Ah - I was waiting for the first commenter to draw the analogy with Counterfactual Mugging. The problem is, Psy-Kosh's scenario does not contain any predictors, amnesia, copying, simulations or other weird stuff that we usually use to break decision theories. So it's unclear why standard decision theory fails here.
This problem contains correlated decision making, which is what makes copies anthropically confusing.
Would it be the same problem if we said that there were nine people told they were potential deciders in the first branch, one person told ey was a potential decider in the second branch, and then we chose the decision of one potential decider at random (so that your decision had a 1/9 chance of being chosen in the first branch, but a 100% chance of being chosen in the second)? That goes some of the way to eliminating correlated decision making weirdness.
If you change it so that in the tails case, rather than taking the consensus decision, and giving nothing if there is not consensus, the experimenter randomly selects one of the nine decision makers as the true decision maker (restating to make sure I understand), then this analysis is obviously correct.

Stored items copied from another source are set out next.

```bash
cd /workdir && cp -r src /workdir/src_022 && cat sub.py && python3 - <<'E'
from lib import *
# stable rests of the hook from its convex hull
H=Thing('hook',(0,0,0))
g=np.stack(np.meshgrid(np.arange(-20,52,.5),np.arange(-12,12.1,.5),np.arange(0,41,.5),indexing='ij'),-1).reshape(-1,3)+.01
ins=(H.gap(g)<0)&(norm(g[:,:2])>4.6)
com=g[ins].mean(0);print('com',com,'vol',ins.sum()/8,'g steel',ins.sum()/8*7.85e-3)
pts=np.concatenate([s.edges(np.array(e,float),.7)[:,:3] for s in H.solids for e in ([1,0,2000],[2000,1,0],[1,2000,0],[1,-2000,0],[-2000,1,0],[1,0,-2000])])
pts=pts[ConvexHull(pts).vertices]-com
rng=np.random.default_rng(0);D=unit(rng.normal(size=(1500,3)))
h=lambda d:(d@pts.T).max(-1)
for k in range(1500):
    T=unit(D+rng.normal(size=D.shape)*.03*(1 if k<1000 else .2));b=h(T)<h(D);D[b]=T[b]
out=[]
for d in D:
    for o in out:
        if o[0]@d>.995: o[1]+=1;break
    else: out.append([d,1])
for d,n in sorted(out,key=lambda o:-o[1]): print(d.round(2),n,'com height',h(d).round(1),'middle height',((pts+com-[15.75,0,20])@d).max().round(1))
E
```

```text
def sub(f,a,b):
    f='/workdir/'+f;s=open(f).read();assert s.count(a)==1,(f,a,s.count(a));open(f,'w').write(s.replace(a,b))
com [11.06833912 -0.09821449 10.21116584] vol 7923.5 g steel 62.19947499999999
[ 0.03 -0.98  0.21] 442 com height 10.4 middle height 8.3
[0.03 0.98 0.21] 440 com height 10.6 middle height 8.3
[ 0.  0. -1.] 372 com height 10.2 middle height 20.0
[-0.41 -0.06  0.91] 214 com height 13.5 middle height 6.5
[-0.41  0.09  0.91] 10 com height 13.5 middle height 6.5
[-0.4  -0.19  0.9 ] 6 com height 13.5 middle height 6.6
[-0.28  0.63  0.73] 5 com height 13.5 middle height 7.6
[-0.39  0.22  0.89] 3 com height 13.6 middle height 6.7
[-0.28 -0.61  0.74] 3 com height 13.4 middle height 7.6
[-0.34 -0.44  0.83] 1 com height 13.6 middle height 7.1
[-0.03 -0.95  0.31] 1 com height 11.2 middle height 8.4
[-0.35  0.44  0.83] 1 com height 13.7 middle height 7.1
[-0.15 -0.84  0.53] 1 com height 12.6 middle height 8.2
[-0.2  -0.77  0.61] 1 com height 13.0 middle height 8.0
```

It is not clear to me which decision theories other than UDT recognize that this modified problem should have the same answer as the original.
Meanwhile, that forumulation is equivalent to just picking one decider at random and then flipping heads or tails to determine what a "yea" is worth! So in that case of course you choose "nay".
Why does it fail on this problem, and less so on others? What feature of this problem makes it fail?